高橋:ああ、あれは他の人では無理でしたね。
田中:磁石はもう僕しか……。あれは昨年の展示会か何かをのぞいたときに、パっとその場で名刺交換をして、メールのやりとりをして、というような、完全に僕ひとりの属人的な作業になっていました。何を発注するとかなぜそれを選んだとか、誰も知らなかった状態です。
高橋:コネクション、ですね。
田中:そして忙しくなって、しんどくなって、逆に他の人に伝えるべきことを伝えられなかったり。悪循環ですよね。
──開発中、意見がぶつかることもあったと思います。どう解決していましたか?
高橋:それは、第三者が入るのがいいんじゃないでしょうか。マシンの話は、班長が全部判断してましたね。
田中:ハイブリッドの方は、メカと回路、メカと制御でぶつかった時には、よく班長が整理していました。エコロボットは僕が班長ですが、僕の考えを伝えて、それが間違っていたら議論するし、僕の意見に納得してくれるならそれで、という感じです。
──自分で何かを作らない、判断するのが仕事という立場の人が居ることのメリットですね。とは言え会社なんかだと、声の大きい人とかエラい人とかの言うことが、悪手でも通ってしまったりして……。
田中:ああ、現場のことを知らない人が、っていう話ですね。その点僕らは一番現場に立っていましたから。
高橋:それは間違い無いですね。
──そもそもおふたりは、ロボットや電子工作やロボコンといったものに興味があったんですか? なぜロボコン部に?
田中・高橋:なんとなく、たまたま……(笑)。
田中:いや、ほんとに、パソコンですらニコニコ動画を見るかYoutubeを見るか、Wordはぎりぎり使えるぐらい、のもので。
──それは……、お聞きしなくてはならないことがたくさんあるような気がしますが、残念ながら時間が足りません。またの機会を作るとして、最後に今後の抱負を。

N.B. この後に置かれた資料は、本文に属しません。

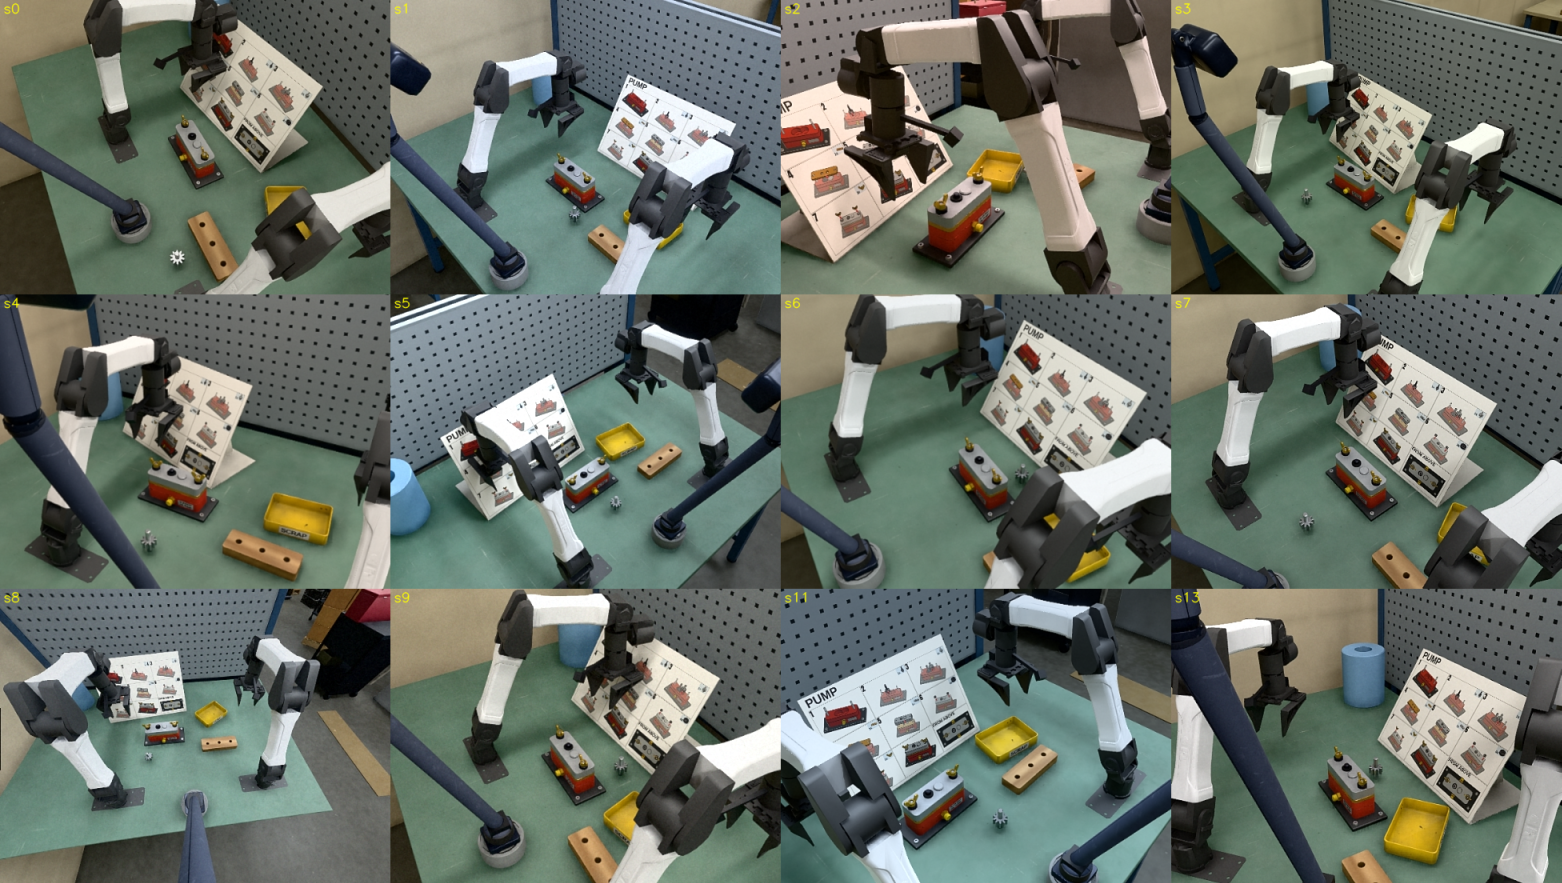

高橋:個人的には、入りたい研究室があるので勉強を頑張ろうかな、と思っています。それともちろん、RoboTechとして2017大会で勝てるように、技術的なことというよりは、どう進めれば良いかを考えないといけないということを伝えていきたいと思います。
田中:やっぱりどう後輩に引き継いでいくか、ですかね。もう自分がやっても意味が無いというか、大会に出るのは後輩ですから、その部分ですね。技術的なこともありますが、技術を使うのは後輩、「人」なので。